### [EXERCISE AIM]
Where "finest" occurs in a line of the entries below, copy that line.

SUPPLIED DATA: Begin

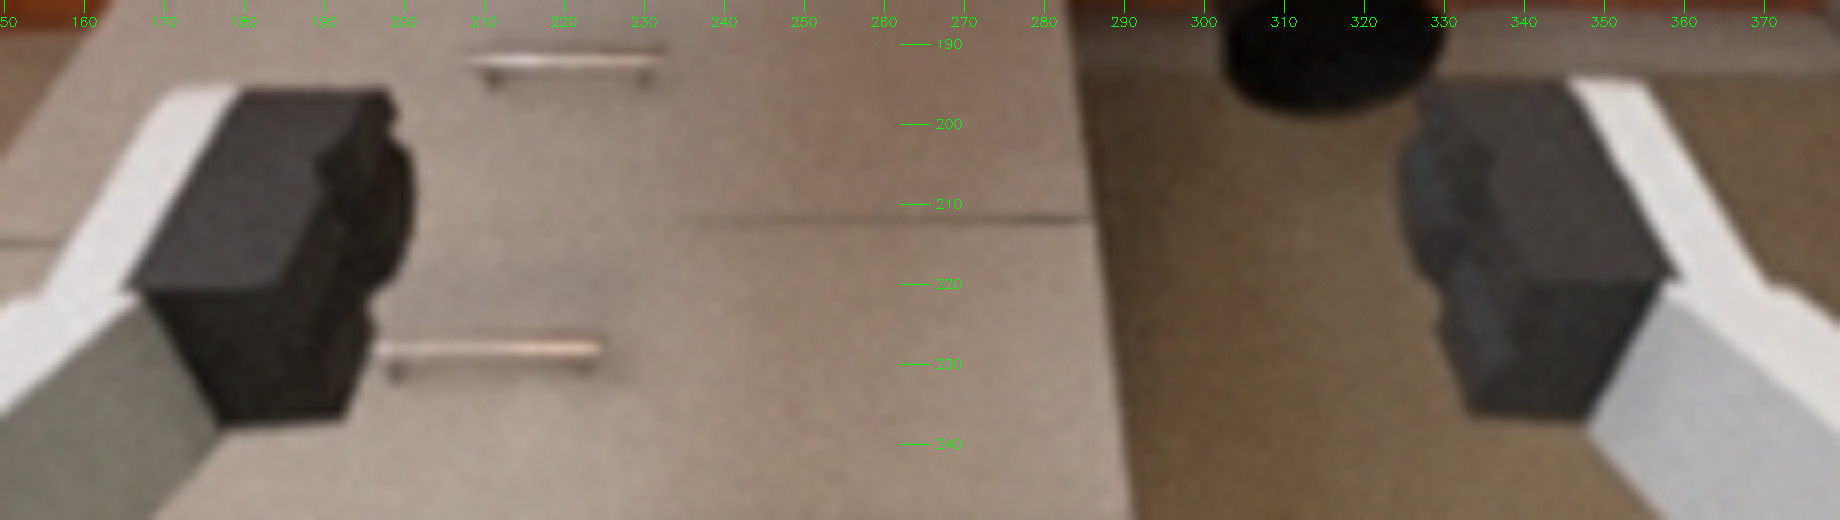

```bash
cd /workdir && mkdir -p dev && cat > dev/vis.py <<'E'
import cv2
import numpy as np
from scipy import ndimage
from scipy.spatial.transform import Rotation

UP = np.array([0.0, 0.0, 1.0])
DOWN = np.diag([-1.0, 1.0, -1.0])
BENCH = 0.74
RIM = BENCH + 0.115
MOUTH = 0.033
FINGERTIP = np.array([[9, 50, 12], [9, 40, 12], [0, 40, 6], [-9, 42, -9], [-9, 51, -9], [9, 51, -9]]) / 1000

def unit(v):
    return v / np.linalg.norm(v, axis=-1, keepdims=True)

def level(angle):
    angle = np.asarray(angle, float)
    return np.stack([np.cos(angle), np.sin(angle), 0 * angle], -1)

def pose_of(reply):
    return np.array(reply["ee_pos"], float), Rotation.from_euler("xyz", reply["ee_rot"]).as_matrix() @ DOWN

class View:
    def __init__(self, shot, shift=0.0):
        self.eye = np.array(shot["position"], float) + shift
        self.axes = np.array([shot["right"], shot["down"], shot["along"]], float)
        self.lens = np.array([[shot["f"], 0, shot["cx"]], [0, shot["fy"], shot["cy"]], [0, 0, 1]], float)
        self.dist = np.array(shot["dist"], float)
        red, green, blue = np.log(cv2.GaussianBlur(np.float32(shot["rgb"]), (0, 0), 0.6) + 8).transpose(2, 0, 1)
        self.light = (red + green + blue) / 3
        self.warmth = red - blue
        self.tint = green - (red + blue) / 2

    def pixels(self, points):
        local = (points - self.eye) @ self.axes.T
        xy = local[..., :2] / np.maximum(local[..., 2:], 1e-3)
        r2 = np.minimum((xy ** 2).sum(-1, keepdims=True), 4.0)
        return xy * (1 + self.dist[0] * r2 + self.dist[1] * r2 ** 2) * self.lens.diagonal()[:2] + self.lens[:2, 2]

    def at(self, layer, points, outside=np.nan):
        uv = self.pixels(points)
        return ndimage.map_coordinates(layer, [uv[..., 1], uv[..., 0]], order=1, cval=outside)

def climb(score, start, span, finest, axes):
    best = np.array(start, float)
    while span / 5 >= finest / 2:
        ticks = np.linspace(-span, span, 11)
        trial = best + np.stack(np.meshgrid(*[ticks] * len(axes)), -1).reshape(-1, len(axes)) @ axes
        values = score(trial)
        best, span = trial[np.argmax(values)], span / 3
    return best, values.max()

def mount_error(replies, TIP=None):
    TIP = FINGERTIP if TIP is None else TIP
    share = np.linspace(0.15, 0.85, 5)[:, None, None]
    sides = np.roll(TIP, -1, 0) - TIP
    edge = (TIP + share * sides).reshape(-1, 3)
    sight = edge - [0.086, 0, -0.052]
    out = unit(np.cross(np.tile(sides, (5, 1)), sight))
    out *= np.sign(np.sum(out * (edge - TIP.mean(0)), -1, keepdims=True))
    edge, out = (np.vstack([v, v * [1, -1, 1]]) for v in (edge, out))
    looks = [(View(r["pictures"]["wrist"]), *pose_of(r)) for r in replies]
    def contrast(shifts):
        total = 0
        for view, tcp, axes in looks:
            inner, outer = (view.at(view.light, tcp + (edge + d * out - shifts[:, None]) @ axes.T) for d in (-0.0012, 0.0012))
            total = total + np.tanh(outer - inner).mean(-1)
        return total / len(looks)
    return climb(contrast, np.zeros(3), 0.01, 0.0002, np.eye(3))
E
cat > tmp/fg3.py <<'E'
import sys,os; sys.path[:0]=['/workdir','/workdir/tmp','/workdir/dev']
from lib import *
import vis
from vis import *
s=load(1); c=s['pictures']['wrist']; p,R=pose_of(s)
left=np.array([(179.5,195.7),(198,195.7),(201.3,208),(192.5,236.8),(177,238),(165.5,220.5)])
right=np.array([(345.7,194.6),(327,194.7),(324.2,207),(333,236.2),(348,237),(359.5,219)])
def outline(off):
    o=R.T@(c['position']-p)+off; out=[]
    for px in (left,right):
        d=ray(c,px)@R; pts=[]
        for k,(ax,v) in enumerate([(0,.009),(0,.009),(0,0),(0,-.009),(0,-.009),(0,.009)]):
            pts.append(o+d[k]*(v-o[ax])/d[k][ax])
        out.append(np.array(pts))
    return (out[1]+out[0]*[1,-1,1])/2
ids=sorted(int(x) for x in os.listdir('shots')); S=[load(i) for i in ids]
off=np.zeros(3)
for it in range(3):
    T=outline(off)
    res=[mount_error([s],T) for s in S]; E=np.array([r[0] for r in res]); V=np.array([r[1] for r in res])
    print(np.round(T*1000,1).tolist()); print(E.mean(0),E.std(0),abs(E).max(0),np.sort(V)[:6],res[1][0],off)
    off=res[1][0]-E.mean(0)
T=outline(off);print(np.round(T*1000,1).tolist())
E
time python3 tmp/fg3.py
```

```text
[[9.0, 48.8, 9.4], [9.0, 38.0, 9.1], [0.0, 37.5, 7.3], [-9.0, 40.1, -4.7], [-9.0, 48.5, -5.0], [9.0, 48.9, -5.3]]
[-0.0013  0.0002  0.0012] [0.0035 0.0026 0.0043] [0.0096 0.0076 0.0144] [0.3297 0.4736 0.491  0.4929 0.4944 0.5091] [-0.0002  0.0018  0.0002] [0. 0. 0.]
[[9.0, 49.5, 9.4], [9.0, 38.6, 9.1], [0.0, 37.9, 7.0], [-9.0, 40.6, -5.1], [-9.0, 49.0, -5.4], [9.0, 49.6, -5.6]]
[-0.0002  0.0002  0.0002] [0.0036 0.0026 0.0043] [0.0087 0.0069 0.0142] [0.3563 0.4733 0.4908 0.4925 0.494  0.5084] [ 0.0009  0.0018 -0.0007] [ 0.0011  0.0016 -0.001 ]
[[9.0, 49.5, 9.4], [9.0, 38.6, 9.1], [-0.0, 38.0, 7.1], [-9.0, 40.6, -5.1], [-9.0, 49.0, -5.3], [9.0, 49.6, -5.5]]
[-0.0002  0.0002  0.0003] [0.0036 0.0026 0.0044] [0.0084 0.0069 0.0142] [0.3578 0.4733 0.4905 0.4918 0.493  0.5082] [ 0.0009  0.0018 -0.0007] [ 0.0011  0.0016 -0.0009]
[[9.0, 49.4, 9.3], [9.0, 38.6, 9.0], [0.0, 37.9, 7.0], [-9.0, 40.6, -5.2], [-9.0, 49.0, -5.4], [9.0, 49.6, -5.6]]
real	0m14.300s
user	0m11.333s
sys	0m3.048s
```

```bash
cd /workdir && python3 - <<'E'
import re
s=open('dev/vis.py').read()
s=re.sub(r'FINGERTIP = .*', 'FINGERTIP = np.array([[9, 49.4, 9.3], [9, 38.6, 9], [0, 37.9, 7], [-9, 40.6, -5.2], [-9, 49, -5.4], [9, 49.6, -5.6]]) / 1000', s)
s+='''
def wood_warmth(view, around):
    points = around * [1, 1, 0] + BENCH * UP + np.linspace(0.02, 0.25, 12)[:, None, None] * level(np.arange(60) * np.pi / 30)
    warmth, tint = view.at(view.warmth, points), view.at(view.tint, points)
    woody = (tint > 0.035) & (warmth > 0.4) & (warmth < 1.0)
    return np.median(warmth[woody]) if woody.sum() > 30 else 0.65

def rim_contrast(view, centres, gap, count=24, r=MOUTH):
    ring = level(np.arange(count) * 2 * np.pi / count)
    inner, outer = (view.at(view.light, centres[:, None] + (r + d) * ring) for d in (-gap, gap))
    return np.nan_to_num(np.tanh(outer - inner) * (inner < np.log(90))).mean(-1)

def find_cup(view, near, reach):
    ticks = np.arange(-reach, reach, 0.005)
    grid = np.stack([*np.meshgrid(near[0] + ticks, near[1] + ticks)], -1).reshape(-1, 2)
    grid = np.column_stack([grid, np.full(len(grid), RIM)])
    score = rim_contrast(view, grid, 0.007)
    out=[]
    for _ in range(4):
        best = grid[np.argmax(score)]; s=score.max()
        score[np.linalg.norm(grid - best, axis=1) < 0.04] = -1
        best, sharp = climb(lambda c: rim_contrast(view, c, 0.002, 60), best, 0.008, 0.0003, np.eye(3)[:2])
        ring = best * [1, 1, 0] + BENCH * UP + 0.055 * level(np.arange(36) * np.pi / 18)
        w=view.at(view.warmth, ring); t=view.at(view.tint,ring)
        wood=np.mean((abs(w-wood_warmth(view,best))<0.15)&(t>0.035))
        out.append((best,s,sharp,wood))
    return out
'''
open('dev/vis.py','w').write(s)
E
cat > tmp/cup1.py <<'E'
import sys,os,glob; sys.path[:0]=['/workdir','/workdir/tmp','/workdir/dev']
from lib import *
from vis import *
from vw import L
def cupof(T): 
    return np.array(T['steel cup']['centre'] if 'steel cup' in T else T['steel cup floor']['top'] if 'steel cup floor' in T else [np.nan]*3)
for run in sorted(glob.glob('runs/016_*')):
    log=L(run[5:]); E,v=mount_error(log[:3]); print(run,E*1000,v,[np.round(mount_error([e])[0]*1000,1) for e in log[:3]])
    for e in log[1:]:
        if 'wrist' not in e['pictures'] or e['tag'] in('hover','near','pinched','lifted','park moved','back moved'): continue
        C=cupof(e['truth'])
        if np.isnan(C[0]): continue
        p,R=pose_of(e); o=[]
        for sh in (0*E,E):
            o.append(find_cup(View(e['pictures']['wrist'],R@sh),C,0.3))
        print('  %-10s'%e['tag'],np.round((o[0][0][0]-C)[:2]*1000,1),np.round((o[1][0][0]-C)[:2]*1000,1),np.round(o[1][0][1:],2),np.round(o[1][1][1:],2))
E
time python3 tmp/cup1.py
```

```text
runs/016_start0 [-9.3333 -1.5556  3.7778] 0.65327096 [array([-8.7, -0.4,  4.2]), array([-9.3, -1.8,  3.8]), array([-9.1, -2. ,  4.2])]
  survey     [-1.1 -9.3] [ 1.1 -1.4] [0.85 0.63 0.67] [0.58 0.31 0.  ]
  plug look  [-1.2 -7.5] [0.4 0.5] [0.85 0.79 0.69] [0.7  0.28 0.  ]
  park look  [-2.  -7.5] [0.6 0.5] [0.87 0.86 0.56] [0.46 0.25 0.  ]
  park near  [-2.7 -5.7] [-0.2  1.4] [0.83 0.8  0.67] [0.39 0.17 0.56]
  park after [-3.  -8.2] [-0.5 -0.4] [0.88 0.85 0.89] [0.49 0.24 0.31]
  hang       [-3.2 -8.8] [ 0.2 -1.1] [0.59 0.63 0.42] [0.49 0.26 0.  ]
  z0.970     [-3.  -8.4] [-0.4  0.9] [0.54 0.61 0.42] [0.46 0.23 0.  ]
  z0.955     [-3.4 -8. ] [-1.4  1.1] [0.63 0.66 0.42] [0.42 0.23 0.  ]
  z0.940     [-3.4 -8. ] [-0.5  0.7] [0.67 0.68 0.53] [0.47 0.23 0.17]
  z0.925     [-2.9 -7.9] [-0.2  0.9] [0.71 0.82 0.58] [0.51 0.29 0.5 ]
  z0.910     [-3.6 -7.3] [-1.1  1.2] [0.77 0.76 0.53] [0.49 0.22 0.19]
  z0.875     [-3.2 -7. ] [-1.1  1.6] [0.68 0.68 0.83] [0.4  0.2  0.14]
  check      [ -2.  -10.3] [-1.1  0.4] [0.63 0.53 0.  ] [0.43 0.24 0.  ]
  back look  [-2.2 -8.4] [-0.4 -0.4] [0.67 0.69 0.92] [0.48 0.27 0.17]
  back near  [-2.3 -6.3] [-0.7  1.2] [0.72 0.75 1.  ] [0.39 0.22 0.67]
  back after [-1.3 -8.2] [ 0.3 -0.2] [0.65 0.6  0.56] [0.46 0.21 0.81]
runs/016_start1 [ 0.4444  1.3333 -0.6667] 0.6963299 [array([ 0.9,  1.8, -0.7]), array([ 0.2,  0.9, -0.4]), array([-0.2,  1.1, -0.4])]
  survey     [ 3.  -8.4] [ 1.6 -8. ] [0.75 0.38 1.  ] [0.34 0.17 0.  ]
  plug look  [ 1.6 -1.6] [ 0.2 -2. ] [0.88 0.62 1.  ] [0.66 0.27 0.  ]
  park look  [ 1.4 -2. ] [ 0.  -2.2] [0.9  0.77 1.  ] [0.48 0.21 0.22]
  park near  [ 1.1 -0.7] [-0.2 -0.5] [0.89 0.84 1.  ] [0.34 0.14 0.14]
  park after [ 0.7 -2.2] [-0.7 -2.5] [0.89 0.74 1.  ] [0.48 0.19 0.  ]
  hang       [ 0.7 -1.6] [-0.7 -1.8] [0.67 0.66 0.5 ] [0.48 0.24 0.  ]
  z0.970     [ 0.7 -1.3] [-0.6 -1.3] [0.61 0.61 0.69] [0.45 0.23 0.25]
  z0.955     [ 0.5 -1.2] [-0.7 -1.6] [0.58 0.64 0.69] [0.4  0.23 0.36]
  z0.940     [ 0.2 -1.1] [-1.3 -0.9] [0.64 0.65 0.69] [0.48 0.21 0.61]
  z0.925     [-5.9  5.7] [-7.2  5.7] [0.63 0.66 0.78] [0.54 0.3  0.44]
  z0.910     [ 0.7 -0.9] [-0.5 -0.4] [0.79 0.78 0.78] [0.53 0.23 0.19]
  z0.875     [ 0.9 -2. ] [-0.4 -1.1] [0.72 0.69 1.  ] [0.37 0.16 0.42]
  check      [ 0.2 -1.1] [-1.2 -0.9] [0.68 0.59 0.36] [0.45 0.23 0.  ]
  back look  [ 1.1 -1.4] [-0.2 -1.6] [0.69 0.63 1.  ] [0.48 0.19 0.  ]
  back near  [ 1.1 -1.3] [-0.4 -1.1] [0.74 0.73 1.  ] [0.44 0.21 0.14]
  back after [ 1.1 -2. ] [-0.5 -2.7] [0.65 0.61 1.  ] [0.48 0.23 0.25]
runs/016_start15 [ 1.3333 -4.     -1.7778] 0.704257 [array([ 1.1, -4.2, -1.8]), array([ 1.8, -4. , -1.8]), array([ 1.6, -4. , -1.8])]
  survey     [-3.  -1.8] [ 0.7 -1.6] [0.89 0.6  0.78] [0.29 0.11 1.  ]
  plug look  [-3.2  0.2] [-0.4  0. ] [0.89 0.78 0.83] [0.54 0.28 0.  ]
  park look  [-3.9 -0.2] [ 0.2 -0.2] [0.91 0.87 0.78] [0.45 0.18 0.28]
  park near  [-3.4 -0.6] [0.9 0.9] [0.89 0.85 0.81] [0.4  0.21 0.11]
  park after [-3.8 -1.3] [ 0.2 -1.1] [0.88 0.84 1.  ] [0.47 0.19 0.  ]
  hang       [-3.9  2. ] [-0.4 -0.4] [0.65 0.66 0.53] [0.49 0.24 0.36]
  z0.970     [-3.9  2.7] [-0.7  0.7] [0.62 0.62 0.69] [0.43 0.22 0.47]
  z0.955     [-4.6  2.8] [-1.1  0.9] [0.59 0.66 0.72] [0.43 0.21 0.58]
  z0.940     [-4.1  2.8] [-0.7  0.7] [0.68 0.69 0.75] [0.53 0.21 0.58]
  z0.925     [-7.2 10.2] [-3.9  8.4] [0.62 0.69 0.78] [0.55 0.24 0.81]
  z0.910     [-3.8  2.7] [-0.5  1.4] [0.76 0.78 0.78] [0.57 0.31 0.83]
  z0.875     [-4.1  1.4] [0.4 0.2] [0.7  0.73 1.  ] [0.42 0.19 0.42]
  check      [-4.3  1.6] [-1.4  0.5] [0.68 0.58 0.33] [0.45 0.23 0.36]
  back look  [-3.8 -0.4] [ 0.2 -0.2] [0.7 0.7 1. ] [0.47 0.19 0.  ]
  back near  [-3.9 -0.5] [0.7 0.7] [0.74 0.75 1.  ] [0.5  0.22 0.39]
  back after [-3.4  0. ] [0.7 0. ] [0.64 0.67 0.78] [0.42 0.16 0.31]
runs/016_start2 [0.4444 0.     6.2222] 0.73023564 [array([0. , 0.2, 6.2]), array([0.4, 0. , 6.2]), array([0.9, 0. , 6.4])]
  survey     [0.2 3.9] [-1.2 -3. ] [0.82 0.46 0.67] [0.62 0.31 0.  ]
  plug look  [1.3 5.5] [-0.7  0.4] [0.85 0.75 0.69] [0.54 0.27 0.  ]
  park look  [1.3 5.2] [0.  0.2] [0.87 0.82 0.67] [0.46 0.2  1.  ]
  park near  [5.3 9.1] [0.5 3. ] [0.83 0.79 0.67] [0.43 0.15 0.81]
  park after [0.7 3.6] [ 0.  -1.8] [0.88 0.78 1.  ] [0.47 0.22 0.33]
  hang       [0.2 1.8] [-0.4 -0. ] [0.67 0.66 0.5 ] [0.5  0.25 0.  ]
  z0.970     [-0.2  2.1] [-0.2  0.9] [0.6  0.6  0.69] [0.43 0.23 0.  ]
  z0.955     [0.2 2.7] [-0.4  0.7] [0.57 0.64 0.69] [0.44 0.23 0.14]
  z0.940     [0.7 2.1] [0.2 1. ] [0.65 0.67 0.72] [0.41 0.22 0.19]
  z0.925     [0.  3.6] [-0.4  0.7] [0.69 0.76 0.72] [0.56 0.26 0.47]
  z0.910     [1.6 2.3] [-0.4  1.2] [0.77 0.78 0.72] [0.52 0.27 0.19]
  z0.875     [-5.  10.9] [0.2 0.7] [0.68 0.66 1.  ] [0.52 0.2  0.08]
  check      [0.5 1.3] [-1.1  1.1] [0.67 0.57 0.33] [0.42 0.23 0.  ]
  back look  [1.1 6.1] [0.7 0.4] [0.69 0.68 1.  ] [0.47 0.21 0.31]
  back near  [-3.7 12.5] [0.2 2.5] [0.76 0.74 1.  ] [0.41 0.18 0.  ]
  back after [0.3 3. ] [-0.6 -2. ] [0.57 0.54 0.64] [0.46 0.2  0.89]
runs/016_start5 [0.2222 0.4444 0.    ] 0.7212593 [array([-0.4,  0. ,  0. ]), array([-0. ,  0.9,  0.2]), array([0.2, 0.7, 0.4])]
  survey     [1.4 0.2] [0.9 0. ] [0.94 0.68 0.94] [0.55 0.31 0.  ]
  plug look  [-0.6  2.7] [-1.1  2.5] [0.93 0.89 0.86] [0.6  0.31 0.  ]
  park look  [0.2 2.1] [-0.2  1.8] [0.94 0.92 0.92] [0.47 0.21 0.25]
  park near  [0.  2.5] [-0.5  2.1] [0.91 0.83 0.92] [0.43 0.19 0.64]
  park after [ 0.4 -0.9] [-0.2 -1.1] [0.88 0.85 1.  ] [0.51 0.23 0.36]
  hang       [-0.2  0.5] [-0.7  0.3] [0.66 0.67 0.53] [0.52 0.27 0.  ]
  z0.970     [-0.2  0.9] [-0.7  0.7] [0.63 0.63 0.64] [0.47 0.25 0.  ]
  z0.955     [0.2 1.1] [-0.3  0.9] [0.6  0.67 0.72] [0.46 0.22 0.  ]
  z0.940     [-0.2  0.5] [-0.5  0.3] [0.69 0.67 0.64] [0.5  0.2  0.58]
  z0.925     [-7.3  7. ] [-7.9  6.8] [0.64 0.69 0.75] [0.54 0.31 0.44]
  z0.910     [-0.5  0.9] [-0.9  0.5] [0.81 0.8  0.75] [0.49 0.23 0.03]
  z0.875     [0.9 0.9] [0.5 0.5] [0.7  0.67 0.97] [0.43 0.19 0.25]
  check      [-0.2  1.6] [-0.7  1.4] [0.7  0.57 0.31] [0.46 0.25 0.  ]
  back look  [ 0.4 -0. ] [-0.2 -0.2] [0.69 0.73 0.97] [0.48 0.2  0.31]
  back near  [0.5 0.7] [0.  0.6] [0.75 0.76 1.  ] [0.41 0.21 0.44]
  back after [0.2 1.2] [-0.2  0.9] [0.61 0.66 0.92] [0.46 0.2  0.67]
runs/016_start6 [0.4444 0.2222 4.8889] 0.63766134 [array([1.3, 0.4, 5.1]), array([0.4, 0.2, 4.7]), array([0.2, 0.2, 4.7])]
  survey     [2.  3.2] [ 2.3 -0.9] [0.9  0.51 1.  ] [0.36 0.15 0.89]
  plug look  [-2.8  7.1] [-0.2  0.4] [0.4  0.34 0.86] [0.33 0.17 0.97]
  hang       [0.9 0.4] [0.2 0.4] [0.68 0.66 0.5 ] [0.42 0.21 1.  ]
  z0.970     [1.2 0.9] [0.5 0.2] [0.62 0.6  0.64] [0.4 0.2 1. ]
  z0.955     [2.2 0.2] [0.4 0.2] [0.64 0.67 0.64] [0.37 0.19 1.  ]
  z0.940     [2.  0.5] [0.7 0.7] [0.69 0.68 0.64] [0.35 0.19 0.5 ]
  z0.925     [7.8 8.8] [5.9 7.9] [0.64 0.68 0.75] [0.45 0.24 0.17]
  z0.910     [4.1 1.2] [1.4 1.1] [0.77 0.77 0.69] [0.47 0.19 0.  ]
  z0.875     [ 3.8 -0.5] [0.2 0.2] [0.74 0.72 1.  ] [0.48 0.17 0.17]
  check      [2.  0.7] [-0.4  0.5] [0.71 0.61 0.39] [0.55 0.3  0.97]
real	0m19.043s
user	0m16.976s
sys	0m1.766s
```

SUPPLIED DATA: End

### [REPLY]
def climb(score, start, span, finest, axes):
    while span / 5 >= finest / 2:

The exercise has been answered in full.